Desconsiderar a humildade, nas dinâmicas espirituais e existenciais diárias, é um risco. Pode provocar o desvirtuamento de identidades, da personalidade e, consequentemente, desfigurar o caráter, sustentáculo para o exercício da cidadania e da vivência autêntica da fé cristã. Há de se ter presente que a presunção tem força de perversão. Enfraquece o relacionamento humano, indispensável para o desenvolvimento das iniciativas necessárias ao bem de todos. Esse mal distancia e alimenta perigosa pretensão: se achar melhor, muitas vezes, a partir da desvalorização do outro. Na esfera religiosa, há de se calcular o prejuízo terrível da presunção, causa de práticas tortas, que se dizem ligadas à fé cristã. Presunção é o habitat do orgulho e da ganância. Manifesta-se em disputas por privilégios, na busca egoísta completamente oposta à verdade do Evangelho, que tem por princípio fundamental a igualdade, o sentido de pertencimento e a solidariedade.

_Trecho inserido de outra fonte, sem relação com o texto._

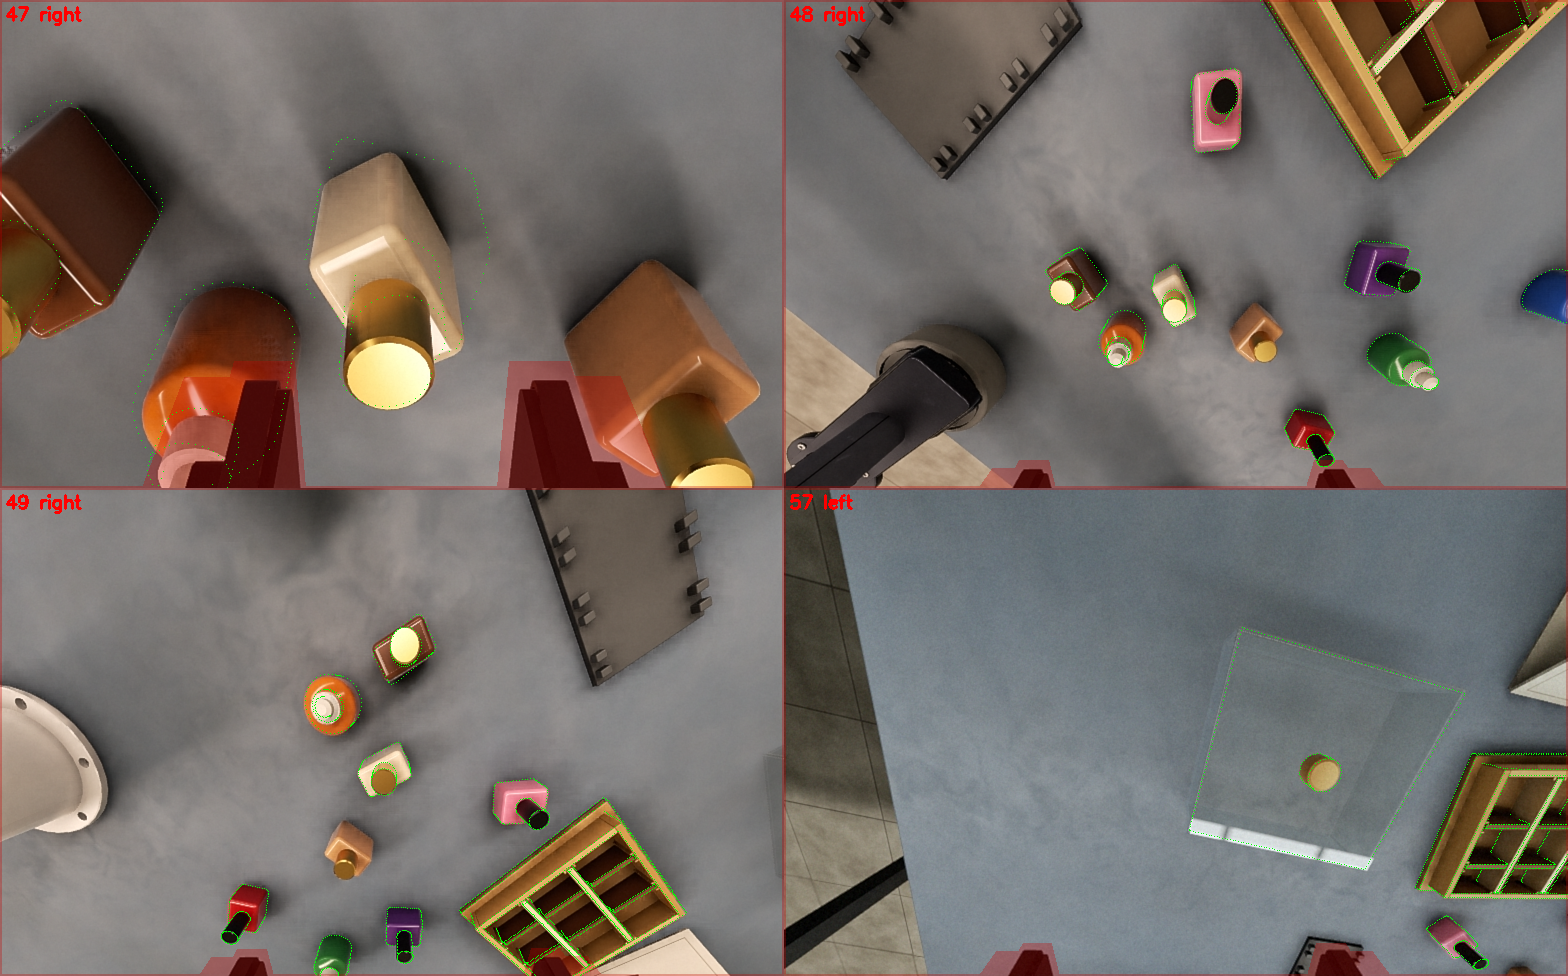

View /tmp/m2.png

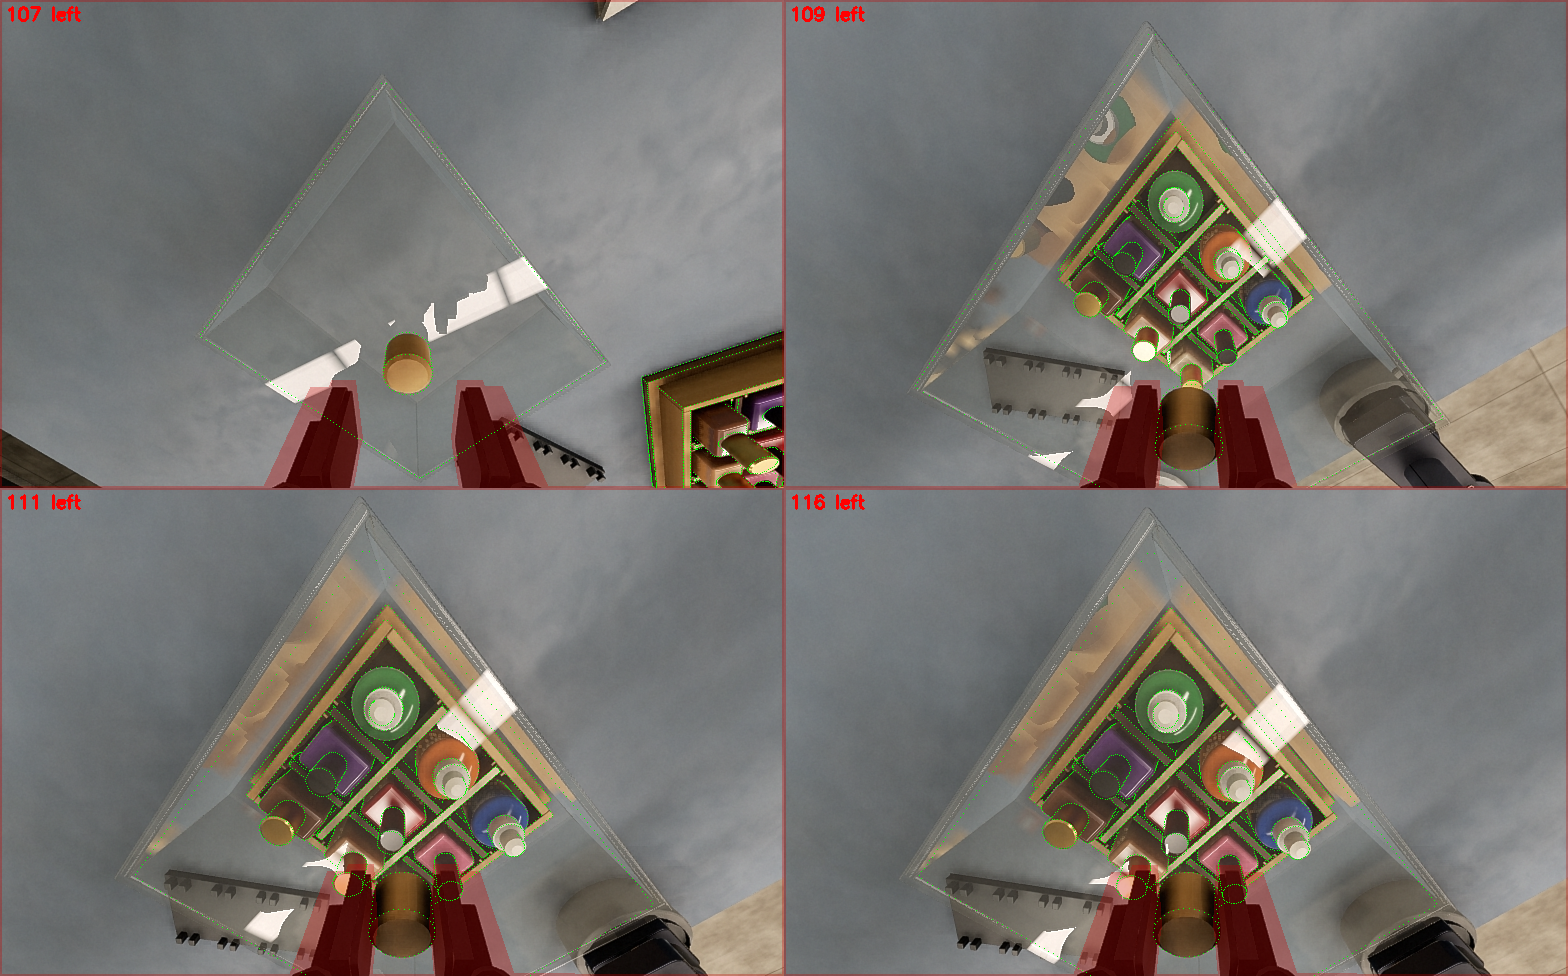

A presunção propicia a manipulação das razões e sentimentos religiosos, desfigurando a autenticidade evangélica. É um mal que induz as pessoas a buscarem somente arrebanhar mais, conquistar mais seguidores, arrecadar mais. Os resultados são nefastos pelo desvirtuamento da genuinidade do cristianismo, com a consequente perda de seu valor profético e profundamente transformador de mentes e de dinâmicas culturais. No horizonte da religiosidade, a presunção também impõe atrasos, gera entendimentos rígidos, retrógrados, que buscam alimentar certo domínio das aparências, servindo apenas para camuflar interesses contrários à fé cristã e ao nobre sentido da religiosidade. Esses entendimentos equivocados dão origem às idolatrias que alimentam perspectivas patológicas. E não se pode considerar normal, especialmente no contexto religioso, a idolatria a pessoas.
No mundo político não é diferente. A presunção também alimenta a inconsciência a respeito dos próprios limites, o que leva à lamentável perda do sentido de realidade. Gera, assim, incapacidade para solucionar, com a necessária urgência, os graves problemas da atualidade. A representatividade no mundo da política, contaminada pelo veneno da presunção, limita-se a agir em favor de oligarquias e na busca por privilégios. A presunção cega a indispensável e saudável capacidade para a autocrítica. Em vez desse necessário exercício, grupos e segmentos se pautam por pretensões inconsistentes, completamente desconectadas da realidade. Contexto que favorece a projeção de ídolos políticos revestidos de feições religiosas. Indivíduos que fazem da política o que ela não deveria ser, com atrasos na promoção da participação cidadã, inviabilizando, inclusive, a renovação dos nomes no exercício da representatividade e a rapidez na solução dos muitos problemas sociais.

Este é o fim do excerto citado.